A Sweet Spell of Oblivion
World première: 14 April 2007
Royal Ballet of Flanders, Theatre ‘t Eilandje, Antwerp, Belgium
Choreography, Concept and Staging David Dawson
Music Johann Sebastian Bach
Set Design John Otto
Costume Design Yumiko Takeshima
Light Design Bert Dalhuysen
Assistant to the Choreographer Christiane Marchant
There are moments when the past stands beside us and the present can be reflected in it for a short time. In such an instant the past transforms into a new existence, always carrying in itself the notion of a future.
‘The beauty of mankind and what makes it so valuable is the fact, that we are all human beings.

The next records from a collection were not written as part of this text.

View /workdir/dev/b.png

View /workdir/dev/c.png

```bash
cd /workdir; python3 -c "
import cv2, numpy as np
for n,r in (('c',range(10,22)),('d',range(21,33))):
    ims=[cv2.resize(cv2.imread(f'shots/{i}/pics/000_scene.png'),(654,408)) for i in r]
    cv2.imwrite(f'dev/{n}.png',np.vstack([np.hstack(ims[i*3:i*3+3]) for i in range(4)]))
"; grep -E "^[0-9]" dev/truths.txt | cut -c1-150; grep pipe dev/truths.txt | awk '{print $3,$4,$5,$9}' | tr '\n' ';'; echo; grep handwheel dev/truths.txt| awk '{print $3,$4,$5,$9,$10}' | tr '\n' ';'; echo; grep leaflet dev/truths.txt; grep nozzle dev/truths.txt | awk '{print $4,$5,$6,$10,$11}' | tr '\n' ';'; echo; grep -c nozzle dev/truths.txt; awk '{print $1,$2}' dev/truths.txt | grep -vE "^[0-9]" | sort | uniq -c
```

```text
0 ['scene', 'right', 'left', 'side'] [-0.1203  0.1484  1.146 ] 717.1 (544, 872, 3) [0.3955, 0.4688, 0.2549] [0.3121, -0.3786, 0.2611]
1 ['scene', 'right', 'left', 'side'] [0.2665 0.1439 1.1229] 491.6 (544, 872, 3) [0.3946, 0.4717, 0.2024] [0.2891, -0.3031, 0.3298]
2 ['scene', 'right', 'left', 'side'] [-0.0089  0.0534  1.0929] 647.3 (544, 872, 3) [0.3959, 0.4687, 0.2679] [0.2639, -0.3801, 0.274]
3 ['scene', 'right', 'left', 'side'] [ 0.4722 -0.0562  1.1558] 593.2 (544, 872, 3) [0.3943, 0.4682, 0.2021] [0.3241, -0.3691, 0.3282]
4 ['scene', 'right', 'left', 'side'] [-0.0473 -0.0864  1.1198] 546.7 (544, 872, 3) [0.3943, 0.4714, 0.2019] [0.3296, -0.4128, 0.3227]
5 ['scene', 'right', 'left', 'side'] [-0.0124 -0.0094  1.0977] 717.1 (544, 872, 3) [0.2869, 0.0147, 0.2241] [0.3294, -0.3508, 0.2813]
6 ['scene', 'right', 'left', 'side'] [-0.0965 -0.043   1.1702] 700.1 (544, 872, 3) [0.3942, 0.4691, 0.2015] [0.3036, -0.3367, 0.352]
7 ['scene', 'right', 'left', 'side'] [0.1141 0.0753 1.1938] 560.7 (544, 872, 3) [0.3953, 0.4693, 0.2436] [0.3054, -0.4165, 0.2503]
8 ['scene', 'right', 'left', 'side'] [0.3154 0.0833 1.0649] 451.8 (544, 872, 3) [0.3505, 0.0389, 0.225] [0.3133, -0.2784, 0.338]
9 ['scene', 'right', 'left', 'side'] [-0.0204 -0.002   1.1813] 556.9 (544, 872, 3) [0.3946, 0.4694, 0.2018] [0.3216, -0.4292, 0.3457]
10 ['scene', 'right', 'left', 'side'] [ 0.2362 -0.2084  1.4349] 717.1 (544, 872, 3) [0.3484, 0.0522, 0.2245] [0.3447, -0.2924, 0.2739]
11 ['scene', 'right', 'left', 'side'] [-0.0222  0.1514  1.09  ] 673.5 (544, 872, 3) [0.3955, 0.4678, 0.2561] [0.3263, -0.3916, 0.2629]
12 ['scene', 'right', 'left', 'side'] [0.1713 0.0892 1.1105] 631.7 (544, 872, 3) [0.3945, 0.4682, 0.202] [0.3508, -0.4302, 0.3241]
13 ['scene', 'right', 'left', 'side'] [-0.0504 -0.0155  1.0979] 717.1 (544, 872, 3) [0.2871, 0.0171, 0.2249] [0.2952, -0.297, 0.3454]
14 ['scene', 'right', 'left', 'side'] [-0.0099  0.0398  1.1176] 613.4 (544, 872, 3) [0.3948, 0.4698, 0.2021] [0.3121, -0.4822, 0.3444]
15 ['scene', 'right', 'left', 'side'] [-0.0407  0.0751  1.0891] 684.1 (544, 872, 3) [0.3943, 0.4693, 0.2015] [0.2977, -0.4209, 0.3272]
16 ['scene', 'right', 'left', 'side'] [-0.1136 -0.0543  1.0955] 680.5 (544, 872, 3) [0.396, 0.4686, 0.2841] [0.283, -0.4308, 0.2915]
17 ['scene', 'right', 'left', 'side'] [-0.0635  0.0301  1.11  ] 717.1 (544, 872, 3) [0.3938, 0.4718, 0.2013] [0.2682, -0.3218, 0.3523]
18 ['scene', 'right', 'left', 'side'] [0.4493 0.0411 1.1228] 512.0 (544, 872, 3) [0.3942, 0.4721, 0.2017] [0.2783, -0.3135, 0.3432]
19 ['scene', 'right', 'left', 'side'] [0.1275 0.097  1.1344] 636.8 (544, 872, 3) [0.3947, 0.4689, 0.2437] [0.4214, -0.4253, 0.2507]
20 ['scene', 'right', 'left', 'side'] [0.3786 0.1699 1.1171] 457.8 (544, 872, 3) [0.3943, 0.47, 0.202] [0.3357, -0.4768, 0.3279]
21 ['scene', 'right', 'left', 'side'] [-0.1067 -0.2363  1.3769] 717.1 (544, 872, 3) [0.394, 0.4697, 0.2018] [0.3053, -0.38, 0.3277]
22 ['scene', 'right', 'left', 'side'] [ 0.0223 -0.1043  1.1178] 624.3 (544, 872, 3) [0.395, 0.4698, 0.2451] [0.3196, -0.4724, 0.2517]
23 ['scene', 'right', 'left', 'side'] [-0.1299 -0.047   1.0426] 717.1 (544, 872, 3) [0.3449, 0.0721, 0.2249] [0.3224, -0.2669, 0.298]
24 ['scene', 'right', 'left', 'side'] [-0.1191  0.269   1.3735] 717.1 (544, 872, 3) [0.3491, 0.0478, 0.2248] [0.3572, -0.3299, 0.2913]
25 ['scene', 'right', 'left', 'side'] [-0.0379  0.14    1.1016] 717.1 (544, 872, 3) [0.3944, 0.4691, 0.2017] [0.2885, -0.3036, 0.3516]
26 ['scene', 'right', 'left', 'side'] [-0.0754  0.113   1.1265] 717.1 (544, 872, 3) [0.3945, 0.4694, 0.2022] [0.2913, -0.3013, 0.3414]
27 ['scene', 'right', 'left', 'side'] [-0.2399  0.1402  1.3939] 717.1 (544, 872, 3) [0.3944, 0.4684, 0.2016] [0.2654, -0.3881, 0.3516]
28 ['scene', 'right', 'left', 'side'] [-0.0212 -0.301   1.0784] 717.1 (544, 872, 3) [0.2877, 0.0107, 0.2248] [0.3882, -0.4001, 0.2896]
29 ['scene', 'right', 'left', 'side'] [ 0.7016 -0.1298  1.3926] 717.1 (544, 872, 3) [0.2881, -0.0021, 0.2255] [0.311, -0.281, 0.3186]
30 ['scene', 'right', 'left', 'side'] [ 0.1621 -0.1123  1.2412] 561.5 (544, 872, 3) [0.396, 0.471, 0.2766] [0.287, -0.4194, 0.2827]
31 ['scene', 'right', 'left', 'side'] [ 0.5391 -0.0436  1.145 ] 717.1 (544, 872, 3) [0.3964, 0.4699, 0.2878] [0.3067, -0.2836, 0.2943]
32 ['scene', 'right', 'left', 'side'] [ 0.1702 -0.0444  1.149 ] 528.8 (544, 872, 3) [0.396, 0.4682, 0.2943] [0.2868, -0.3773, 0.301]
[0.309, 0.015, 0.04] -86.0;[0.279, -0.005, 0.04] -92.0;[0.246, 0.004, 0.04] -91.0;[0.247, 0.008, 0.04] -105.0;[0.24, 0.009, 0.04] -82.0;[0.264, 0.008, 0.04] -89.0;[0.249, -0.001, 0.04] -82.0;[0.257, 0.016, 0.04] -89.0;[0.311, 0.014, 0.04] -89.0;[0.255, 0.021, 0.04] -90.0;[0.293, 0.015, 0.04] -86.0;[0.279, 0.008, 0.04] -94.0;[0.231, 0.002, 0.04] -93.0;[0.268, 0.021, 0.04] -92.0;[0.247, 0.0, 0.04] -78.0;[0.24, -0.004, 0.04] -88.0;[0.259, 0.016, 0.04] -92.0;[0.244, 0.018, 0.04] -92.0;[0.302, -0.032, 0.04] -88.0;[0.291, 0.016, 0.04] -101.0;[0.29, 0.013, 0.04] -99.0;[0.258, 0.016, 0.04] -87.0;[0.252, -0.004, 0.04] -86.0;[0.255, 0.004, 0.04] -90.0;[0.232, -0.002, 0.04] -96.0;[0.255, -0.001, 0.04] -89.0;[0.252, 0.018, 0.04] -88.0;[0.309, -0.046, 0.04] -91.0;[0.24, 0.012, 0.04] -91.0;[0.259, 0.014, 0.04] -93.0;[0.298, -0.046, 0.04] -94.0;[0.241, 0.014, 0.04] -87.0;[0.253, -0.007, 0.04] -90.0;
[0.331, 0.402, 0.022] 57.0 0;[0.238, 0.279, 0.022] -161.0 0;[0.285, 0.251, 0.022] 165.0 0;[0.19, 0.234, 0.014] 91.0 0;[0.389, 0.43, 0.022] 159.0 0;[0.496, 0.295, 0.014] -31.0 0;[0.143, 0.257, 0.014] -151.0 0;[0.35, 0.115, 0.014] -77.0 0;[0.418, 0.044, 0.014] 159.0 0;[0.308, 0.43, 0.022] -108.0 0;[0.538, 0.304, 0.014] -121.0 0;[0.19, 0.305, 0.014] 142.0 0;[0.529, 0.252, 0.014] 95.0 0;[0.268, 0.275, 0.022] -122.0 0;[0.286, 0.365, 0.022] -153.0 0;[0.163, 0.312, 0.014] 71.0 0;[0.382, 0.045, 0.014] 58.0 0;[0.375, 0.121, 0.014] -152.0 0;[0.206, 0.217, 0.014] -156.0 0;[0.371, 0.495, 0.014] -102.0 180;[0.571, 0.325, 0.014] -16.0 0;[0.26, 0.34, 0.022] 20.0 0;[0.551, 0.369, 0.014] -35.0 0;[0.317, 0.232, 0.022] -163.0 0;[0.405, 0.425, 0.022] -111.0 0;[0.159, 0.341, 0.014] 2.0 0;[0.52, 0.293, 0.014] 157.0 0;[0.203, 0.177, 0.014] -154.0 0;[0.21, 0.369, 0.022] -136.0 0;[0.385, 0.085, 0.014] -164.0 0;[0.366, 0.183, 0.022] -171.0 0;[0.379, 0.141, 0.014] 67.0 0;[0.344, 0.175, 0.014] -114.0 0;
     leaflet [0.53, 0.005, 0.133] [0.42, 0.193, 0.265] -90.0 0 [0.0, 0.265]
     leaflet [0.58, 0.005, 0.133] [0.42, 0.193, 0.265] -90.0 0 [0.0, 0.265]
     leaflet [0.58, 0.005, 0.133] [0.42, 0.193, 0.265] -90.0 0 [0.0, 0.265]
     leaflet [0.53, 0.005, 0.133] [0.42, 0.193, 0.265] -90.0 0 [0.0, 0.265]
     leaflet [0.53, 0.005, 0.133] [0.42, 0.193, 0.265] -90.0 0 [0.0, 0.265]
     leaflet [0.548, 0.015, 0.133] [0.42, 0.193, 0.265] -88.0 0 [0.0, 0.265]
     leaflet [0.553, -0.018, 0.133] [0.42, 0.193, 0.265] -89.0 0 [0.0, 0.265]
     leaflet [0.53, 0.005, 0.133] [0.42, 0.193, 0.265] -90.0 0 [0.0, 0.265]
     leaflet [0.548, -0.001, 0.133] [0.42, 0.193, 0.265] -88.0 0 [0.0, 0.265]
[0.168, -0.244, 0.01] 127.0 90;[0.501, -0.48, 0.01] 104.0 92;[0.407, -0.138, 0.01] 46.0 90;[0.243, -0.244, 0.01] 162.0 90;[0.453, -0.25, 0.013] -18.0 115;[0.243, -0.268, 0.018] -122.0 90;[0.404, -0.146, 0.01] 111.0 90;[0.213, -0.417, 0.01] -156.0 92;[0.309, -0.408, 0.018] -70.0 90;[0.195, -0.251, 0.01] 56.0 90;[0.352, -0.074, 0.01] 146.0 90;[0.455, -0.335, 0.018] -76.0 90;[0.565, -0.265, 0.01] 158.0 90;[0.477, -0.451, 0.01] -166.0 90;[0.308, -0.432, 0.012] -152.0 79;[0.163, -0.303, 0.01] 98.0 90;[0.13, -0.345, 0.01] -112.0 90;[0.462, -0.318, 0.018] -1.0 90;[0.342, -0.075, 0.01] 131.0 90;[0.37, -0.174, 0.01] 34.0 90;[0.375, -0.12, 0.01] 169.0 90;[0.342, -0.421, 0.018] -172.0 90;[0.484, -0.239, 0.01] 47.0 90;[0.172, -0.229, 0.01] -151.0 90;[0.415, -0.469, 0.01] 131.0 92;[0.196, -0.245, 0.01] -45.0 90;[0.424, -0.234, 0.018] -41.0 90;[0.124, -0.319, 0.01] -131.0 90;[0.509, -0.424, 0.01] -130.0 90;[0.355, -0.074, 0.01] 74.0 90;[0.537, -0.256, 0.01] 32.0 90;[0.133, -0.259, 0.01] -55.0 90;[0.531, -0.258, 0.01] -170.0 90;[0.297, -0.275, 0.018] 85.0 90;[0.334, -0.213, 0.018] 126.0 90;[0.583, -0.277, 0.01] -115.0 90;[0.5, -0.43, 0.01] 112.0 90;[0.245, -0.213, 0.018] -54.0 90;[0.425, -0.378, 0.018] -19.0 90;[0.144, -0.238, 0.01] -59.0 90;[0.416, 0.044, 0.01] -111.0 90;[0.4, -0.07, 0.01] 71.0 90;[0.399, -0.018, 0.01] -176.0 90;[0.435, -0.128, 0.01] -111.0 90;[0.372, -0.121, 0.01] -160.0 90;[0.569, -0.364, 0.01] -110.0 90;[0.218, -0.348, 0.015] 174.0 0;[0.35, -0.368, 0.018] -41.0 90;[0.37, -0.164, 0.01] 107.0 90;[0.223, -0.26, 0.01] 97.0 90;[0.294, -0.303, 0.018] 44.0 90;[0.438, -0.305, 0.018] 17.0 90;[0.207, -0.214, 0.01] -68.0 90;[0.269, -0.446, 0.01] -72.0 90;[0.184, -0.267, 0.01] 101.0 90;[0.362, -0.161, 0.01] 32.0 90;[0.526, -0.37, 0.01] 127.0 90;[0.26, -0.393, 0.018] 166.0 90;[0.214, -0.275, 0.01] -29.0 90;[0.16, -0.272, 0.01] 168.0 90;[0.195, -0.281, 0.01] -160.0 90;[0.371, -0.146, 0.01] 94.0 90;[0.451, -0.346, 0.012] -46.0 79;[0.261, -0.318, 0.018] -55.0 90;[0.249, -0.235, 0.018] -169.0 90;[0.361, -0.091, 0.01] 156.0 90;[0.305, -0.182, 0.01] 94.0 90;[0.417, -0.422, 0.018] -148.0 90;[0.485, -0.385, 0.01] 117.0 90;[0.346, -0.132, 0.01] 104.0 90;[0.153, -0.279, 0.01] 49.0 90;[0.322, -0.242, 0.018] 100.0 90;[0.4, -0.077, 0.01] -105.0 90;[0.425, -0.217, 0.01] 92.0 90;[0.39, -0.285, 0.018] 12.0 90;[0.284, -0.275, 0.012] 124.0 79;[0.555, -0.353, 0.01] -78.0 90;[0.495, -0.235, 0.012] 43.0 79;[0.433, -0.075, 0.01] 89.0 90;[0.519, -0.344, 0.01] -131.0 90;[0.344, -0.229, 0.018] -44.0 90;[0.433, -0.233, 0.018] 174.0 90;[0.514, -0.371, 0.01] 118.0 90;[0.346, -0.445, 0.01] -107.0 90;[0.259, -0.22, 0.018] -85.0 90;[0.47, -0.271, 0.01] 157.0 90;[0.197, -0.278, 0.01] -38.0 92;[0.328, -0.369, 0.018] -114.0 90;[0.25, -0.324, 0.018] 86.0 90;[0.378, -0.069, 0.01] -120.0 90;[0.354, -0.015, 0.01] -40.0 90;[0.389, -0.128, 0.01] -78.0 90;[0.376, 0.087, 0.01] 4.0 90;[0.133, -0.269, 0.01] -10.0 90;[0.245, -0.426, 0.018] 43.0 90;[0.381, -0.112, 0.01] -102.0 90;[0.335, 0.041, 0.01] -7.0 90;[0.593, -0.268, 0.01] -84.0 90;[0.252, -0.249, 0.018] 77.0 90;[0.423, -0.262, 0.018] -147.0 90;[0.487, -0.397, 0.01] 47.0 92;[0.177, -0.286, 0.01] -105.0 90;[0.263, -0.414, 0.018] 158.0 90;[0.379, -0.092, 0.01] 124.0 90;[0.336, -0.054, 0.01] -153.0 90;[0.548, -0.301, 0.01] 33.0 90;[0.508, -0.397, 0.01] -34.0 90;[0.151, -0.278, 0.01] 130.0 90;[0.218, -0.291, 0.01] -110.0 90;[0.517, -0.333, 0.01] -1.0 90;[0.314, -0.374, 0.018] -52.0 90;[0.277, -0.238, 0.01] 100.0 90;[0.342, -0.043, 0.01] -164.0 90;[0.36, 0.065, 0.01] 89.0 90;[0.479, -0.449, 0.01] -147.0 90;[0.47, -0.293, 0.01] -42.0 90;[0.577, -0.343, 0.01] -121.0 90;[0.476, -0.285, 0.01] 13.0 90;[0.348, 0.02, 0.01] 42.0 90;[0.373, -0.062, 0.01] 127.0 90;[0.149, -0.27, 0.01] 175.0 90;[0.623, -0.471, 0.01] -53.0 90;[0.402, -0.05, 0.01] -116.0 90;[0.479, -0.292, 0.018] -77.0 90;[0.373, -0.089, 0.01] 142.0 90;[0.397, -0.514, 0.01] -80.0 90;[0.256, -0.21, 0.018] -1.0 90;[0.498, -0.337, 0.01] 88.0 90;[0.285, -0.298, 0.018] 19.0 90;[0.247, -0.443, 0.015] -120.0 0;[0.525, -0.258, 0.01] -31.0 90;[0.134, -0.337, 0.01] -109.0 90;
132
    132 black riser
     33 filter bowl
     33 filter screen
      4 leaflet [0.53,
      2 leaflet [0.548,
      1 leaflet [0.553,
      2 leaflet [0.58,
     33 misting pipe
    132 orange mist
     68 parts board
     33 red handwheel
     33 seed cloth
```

And although we constantly try to develop systems in order to try to understand it, we are nevertheless always the same humans, who wake up in the morning, with a beating heart in our body and all the feelings, fears, uncertainties, which surround us. Thus, the human aspect will always be part of each artistic creation – it is always the desire to want to understand the human nature and what it is ‘to be a human’.
— David Dawson
In Dawson’s A SWEET SPELL OF OBLIVION it is only the breath of a veil that still separates the ‘before’ from the ‘now’; the past manifests itself suddenly and noticeably closer in the auditorium. As if carried by some spirit hand Johann Sebastian Bach’s music begins: a dream sequence without beginning and without end, flows past the eyes of the spectator, rich in situations and emotions, which constitute the notion of ‘being a human’ – and at the same time it always celebrates the technical perfection and virtuosity of a dancer.
‘For me oblivion is a place, which is free, a place of dreaming, an apparent place without name, a place outside of time. A SWEET SPELL OF OBLIVION is like a manuscript, like a reading of a score. The concept is based on the relationship between music and dance, memory and solidarity with history, technology, language and structure.’
— David Dawson
For A SWEET SPELL OF OBLIVION David Dawson made a selection of preludes from Johann Sebastian Bach’s Well-Tempered Clavier. Through his own unique dance language, he expresses a variety of ideas. This is an ecstatic ode to dance and the dancer. Dawson’s approach to Bach is very sensitive, and his wealth of inventiveness, never trying to compete with the composer, but giving us his response through a series of scenes that suggest an abstract narrative and focus on the simplicity of dance, as opposed to the grand spectacle. The ballet is viewed as a dream in which for a brief while we lose ourselves in the whirling sequence of variations, of uninterrupted movements, and wake up as the work comes to its end.